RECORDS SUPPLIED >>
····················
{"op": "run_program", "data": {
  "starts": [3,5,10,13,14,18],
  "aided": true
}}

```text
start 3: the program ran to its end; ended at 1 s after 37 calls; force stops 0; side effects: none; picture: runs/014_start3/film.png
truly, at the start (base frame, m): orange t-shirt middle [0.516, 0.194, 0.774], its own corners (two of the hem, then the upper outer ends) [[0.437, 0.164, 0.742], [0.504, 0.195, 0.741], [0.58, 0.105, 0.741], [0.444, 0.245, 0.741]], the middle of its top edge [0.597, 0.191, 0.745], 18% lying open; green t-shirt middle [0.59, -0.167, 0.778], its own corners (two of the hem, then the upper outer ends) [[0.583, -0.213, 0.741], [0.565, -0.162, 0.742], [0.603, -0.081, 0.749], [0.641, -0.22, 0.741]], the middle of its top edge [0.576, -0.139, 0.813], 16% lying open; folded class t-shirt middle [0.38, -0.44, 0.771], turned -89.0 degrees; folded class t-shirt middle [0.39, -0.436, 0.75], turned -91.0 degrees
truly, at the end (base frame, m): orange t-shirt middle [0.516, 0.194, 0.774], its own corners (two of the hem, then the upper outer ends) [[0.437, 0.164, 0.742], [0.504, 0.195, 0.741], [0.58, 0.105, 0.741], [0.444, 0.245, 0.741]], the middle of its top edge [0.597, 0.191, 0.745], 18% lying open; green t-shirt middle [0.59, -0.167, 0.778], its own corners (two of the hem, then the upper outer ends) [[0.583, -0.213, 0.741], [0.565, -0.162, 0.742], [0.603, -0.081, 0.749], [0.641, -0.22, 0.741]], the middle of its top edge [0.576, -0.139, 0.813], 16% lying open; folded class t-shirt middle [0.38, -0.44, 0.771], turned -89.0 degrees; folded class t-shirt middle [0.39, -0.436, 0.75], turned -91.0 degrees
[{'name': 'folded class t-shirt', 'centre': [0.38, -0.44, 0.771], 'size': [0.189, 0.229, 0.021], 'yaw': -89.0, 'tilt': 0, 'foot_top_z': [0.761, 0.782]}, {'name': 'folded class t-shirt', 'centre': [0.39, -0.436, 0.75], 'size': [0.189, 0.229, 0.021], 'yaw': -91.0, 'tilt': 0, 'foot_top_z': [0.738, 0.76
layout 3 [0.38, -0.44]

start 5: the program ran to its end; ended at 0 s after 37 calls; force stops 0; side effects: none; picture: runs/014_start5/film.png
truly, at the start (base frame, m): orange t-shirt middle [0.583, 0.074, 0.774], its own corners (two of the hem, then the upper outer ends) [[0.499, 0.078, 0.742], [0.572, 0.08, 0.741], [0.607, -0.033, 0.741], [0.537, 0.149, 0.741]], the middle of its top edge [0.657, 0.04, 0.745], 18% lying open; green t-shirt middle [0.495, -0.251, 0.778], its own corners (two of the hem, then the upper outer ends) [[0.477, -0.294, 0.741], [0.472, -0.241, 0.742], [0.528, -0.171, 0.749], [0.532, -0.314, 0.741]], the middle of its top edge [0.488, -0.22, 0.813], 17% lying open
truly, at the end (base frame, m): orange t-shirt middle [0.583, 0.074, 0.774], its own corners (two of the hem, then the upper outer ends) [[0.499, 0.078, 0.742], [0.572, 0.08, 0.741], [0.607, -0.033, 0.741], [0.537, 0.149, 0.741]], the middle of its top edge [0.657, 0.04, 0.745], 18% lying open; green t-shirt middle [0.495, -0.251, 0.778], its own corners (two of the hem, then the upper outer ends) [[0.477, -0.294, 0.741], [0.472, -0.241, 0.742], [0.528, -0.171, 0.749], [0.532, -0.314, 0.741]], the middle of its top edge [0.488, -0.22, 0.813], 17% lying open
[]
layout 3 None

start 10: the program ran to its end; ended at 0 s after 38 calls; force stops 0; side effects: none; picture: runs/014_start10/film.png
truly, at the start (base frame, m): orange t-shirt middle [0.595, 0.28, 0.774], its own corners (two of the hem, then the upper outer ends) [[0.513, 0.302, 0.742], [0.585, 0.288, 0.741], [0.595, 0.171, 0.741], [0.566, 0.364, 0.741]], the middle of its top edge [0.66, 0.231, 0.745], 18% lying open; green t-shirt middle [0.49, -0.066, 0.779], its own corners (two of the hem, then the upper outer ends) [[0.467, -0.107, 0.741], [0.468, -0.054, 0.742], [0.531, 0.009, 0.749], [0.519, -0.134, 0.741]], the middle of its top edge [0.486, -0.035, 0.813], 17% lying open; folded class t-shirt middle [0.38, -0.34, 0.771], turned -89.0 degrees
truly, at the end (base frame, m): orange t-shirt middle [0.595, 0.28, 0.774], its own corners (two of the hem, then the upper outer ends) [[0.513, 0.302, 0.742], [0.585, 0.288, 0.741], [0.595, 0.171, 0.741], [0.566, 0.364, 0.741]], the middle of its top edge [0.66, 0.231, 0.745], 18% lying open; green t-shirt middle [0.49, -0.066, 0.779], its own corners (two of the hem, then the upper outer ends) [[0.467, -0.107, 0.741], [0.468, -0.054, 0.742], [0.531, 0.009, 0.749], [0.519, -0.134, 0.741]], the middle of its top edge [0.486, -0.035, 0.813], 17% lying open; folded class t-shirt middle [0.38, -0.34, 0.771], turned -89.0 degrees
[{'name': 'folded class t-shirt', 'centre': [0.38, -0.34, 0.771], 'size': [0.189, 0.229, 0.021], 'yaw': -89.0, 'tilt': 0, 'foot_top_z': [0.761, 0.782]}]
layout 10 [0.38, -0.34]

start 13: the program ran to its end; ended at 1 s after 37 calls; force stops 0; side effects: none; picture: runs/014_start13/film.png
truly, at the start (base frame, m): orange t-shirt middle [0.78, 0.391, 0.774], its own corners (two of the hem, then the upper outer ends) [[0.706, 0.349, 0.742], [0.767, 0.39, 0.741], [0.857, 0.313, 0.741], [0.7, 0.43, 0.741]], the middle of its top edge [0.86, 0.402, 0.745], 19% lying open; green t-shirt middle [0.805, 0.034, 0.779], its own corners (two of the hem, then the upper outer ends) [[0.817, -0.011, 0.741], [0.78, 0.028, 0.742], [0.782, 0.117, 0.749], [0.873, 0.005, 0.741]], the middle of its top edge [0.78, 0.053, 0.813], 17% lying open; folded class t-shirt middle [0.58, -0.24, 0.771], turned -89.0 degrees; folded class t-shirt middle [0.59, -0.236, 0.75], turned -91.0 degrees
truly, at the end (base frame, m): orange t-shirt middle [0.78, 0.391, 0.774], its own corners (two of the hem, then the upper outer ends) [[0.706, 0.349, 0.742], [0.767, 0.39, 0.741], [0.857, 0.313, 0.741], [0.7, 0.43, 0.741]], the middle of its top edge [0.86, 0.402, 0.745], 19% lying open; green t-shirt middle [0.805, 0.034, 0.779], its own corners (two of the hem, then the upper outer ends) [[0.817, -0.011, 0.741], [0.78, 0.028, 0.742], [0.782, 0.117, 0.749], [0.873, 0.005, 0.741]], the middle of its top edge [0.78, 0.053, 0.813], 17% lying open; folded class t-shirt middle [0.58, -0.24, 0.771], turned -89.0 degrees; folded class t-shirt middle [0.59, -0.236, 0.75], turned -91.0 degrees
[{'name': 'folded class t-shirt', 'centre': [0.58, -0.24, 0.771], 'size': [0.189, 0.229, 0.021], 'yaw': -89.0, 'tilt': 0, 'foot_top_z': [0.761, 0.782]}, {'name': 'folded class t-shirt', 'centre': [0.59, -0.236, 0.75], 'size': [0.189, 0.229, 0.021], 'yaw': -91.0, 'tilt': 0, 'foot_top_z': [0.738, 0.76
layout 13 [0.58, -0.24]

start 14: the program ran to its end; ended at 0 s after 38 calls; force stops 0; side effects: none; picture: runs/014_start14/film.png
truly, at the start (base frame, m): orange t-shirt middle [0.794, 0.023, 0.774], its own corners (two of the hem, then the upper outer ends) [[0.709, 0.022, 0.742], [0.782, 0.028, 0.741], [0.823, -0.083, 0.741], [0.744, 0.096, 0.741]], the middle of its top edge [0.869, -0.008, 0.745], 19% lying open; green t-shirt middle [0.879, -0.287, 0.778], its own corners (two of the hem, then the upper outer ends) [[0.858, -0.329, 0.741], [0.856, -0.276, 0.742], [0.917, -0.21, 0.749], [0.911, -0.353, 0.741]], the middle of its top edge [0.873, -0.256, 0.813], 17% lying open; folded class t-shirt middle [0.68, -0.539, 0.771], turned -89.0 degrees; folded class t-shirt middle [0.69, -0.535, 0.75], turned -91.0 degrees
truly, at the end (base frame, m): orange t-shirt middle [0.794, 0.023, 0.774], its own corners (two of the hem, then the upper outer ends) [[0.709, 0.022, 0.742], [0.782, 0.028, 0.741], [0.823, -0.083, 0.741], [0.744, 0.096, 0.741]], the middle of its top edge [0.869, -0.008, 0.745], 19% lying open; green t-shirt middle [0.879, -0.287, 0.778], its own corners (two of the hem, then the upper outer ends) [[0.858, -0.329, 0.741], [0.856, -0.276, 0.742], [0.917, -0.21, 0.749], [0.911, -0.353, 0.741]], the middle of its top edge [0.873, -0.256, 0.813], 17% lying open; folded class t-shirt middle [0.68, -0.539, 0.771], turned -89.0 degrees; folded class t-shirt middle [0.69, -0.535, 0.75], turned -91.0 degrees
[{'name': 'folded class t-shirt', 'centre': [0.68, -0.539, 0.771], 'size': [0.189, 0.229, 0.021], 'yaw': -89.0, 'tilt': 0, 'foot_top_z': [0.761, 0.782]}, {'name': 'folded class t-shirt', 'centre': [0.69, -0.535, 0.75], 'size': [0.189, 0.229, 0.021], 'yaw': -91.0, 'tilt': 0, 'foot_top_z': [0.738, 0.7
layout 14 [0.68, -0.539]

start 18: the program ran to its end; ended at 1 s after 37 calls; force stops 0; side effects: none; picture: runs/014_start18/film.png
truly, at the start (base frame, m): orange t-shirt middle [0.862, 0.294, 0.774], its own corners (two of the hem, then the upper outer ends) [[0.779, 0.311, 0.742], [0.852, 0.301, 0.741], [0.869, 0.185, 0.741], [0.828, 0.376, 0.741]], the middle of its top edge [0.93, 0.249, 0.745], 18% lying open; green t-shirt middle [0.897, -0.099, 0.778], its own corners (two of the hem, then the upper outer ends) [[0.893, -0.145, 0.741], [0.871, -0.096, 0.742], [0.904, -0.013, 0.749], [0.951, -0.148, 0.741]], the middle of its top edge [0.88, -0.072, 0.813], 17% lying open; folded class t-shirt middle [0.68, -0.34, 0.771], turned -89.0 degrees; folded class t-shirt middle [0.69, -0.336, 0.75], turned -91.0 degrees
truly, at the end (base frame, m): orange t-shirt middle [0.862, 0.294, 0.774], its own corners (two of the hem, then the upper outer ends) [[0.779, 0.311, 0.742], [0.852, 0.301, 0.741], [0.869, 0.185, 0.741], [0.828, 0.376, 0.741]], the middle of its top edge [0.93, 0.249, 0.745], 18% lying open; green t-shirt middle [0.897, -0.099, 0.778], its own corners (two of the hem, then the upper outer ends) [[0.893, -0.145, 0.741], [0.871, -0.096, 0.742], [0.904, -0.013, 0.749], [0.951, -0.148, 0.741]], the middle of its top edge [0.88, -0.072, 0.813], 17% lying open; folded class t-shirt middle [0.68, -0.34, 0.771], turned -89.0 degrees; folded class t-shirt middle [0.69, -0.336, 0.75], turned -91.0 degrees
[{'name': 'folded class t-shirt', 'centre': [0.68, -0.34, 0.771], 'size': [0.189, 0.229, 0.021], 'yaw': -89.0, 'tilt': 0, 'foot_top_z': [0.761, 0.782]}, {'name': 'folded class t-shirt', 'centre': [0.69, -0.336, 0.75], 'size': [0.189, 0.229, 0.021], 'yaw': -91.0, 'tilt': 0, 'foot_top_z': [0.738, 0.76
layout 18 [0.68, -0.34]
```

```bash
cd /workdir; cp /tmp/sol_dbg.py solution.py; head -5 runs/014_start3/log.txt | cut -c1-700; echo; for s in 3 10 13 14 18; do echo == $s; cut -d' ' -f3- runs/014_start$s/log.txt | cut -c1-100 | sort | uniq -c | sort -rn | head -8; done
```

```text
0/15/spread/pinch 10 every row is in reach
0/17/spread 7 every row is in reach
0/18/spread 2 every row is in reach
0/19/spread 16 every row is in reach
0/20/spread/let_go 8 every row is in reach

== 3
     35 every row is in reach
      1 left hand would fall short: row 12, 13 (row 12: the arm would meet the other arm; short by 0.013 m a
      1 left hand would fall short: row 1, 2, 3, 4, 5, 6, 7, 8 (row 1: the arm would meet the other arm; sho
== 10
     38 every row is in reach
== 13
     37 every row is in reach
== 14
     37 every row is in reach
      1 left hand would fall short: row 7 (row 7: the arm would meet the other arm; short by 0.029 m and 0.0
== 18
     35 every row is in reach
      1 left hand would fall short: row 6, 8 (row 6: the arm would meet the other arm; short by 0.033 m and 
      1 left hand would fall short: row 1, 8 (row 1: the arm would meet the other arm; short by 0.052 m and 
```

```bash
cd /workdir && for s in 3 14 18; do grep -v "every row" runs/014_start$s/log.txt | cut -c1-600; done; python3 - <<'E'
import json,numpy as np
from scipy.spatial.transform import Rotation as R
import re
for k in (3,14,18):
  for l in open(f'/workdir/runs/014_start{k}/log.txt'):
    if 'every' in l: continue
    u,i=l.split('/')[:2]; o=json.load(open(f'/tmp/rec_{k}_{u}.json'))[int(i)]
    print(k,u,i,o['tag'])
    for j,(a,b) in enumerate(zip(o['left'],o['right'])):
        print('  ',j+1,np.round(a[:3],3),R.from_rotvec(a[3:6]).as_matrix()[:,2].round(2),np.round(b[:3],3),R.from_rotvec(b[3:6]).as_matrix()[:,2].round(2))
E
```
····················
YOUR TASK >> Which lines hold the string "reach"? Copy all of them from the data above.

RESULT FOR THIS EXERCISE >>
0/15/spread/pinch 10 every row is in reach
0/17/spread 7 every row is in reach
0/18/spread 2 every row is in reach
0/19/spread 16 every row is in reach
0/20/spread/let_go 8 every row is in reach
     35 every row is in reach
     38 every row is in reach
     37 every row is in reach
     37 every row is in reach
     35 every row is in reach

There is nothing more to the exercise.